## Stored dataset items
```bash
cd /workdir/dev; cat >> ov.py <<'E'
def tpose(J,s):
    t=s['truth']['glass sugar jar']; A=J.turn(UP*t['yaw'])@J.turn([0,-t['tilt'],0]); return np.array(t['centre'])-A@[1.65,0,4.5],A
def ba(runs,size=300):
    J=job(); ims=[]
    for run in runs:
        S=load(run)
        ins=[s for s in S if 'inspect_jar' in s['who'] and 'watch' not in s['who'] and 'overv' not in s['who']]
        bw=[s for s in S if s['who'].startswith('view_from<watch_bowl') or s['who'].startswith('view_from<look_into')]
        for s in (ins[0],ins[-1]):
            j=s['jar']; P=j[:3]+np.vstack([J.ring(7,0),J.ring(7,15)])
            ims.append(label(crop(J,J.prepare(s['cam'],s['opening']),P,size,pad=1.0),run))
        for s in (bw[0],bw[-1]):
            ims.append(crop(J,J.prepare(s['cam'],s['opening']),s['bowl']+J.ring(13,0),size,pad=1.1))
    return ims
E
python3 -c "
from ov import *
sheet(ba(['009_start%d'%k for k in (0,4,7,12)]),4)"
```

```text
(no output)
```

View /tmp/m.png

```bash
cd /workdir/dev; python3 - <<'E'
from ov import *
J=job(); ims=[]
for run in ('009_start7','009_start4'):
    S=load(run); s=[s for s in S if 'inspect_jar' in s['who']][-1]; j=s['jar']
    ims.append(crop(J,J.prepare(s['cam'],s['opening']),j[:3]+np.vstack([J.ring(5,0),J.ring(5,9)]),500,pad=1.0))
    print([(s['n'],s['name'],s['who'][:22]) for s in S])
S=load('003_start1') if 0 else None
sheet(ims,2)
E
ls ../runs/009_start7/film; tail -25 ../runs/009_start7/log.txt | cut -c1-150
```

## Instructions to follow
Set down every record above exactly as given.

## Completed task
```bash
cd /workdir/dev; cat >> ov.py <<'E'
def tpose(J,s):
    t=s['truth']['glass sugar jar']; A=J.turn(UP*t['yaw'])@J.turn([0,-t['tilt'],0]); return np.array(t['centre'])-A@[1.65,0,4.5],A
def ba(runs,size=300):
    J=job(); ims=[]
    for run in runs:
        S=load(run)
        ins=[s for s in S if 'inspect_jar' in s['who'] and 'watch' not in s['who'] and 'overv' not in s['who']]
        bw=[s for s in S if s['who'].startswith('view_from<watch_bowl') or s['who'].startswith('view_from<look_into')]
        for s in (ins[0],ins[-1]):
            j=s['jar']; P=j[:3]+np.vstack([J.ring(7,0),J.ring(7,15)])
            ims.append(label(crop(J,J.prepare(s['cam'],s['opening']),P,size,pad=1.0),run))
        for s in (bw[0],bw[-1]):
            ims.append(crop(J,J.prepare(s['cam'],s['opening']),s['bowl']+J.ring(13,0),size,pad=1.1))
    return ims
E
python3 -c "
from ov import *
sheet(ba(['009_start%d'%k for k in (0,4,7,12)]),4)"
```

```text
(no output)
```

View /tmp/m.png

```bash
cd /workdir/dev; python3 - <<'E'
from ov import *
J=job(); ims=[]
for run in ('009_start7','009_start4'):
    S=load(run); s=[s for s in S if 'inspect_jar' in s['who']][-1]; j=s['jar']
    ims.append(crop(J,J.prepare(s['cam'],s['opening']),j[:3]+np.vstack([J.ring(5,0),J.ring(5,9)]),500,pad=1.0))
    print([(s['n'],s['name'],s['who'][:22]) for s in S])
S=load('003_start1') if 0 else None
sheet(ims,2)
E
ls ../runs/009_start7/film; tail -25 ../runs/009_start7/log.txt | cut -c1-150
```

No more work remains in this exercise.